I have been making an effort to read more non-English literature, and these new Penguin Moderns are great bite-sized tasters for new authors and unfamiliar cultures. I’m already halfway through my second one, Four Russian Short Stories!
Heroes have always been monsters who crushed sentimentalism underfoot.
Behind the Prison: ⭐️⭐️⭐️⭐️⭐️
Lethally sharp satire whetted against uncomfortably relatable truths. Behind the Prison is at once uproarious and unapologetically pessimistic.
“No, nothing in this world is as oppressive and debilitating as blood ties.”
“For her I would gladly ferry across the Sumida on the coldest winter day to buy her those sakura-mochi sweets from old Edo that she loved so much. But medicine? Not even on the warmest day would I want to go buy her medicine.”
Closet LLB: ⭐️⭐️⭐️⭐️⭐️
The most personally terrifying of the three. Like Otsukotsu Sansaku, I had “embraced the unshakeable goal of becoming a novelist” as a child, and I, too, steep myself in literature while I have supposedly settled into (and here is the most obvious difference) medicine. Thankfully, studying medicine was my own choice, and I hope to become something of a Paul Kalanithi or Atul Gawande. But my goodness, may I never be reduced to a Sansaku!

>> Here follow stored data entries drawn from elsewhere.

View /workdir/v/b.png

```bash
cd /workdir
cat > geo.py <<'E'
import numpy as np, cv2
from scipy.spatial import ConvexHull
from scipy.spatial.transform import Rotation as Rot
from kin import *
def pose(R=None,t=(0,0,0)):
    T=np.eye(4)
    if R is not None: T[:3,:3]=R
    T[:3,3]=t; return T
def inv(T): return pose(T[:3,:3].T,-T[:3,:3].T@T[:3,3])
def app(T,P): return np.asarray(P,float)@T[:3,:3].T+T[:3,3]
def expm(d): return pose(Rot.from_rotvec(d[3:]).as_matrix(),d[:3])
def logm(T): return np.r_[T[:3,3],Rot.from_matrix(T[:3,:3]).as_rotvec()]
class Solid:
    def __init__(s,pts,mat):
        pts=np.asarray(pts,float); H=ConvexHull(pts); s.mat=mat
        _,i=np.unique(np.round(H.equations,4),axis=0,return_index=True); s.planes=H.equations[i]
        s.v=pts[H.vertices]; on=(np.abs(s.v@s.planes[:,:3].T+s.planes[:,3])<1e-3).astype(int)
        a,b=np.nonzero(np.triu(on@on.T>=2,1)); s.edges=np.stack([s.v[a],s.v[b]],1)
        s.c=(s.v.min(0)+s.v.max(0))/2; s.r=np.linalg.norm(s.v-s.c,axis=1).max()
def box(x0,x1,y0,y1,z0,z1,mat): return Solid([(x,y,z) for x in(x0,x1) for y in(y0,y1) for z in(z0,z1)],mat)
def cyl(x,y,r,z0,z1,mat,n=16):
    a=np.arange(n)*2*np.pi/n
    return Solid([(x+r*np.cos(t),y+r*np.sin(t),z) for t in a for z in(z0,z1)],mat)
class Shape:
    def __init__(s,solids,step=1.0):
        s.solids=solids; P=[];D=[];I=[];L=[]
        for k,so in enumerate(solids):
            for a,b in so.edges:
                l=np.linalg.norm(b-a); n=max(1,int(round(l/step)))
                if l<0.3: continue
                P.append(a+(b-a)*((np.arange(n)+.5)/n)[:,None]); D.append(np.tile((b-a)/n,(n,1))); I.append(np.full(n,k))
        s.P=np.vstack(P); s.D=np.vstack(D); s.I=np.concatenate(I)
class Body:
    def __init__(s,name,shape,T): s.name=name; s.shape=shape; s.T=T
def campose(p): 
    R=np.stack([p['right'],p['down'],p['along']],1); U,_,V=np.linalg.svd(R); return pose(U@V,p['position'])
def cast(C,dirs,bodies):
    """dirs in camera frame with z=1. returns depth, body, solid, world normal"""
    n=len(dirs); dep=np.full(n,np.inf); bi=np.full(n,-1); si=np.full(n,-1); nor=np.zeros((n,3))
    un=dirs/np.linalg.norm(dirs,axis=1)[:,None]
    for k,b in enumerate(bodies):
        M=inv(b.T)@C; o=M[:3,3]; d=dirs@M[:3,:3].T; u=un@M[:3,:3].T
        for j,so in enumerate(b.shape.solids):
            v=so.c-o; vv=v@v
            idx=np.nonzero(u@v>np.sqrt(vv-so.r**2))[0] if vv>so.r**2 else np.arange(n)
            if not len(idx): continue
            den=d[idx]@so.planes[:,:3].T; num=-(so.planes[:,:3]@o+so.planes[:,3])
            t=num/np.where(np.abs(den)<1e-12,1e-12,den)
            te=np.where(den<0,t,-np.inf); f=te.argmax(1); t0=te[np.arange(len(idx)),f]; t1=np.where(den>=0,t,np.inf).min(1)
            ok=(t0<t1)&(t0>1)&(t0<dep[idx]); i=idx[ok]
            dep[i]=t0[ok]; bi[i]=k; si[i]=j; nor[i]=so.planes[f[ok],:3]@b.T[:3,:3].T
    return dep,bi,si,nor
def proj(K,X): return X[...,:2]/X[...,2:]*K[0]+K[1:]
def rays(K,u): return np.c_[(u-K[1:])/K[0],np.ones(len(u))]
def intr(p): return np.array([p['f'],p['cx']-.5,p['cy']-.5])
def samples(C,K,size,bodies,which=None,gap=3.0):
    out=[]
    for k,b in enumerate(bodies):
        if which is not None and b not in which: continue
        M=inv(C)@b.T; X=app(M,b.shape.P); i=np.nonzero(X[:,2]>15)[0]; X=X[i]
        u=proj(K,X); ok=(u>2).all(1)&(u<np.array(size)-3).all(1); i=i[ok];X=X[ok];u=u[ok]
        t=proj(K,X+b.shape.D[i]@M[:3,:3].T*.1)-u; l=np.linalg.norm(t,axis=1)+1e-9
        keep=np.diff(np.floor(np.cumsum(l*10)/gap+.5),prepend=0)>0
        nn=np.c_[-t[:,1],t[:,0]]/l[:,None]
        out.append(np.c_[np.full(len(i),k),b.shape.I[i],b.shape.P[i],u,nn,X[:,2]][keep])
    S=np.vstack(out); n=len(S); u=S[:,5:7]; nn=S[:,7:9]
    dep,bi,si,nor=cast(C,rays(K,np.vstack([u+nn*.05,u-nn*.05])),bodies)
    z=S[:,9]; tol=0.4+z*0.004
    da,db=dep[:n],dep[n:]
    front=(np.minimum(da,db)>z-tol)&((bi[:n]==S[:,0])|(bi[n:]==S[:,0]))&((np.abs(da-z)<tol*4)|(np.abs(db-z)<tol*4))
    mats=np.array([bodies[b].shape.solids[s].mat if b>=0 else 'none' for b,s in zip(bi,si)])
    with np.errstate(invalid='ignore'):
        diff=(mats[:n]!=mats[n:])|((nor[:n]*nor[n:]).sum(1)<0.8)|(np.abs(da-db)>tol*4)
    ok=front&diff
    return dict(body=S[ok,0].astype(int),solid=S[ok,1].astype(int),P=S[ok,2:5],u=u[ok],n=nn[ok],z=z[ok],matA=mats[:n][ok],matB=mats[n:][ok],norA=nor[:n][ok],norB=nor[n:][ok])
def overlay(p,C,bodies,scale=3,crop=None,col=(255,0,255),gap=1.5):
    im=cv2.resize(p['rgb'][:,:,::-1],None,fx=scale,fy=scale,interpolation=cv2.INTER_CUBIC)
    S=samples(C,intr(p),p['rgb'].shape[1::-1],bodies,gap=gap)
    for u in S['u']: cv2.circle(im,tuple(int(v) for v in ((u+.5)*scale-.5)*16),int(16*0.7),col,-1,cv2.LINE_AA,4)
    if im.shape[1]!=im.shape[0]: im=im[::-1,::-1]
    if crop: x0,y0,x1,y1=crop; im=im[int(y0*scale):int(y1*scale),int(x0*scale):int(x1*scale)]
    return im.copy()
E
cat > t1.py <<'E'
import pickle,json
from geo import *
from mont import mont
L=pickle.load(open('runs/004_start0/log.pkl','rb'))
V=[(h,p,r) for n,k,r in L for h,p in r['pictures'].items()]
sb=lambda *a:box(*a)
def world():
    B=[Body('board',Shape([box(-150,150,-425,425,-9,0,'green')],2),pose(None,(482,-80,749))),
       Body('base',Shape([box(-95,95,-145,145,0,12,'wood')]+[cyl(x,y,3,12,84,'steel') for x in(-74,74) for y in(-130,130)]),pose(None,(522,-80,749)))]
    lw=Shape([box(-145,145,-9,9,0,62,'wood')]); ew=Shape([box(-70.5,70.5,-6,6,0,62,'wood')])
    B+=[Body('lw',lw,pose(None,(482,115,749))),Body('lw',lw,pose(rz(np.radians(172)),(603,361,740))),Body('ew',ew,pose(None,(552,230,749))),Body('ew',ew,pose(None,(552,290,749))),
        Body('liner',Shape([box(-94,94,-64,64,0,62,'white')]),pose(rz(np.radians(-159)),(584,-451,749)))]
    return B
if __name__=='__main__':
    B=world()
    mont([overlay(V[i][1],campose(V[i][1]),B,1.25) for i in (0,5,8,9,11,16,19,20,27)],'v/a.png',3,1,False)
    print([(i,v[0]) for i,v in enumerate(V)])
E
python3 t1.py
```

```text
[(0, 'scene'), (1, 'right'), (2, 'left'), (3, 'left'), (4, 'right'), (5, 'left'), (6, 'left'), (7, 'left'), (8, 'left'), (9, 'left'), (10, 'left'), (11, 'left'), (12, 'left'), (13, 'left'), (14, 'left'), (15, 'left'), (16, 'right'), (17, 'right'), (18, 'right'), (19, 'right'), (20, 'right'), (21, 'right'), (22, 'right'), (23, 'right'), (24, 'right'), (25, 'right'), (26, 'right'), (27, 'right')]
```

“How much fun are you getting out of life?”
General Kim: ⭐️⭐️⭐️⭐️
This last story fits the blurb best: “beguiling, strange, funny and hair-raising”. A delightfully surreal parody of Patriotism with a capital P to round it all off.
“To any nation’s people, their history is glorious. The legend of General Kim is by no means the only one worth a laugh.”
Overall rating: 5/5 🌟🌟🌟🌟🌟
Have you read any Penguin Moderns yet? If so, which ones were your favourites?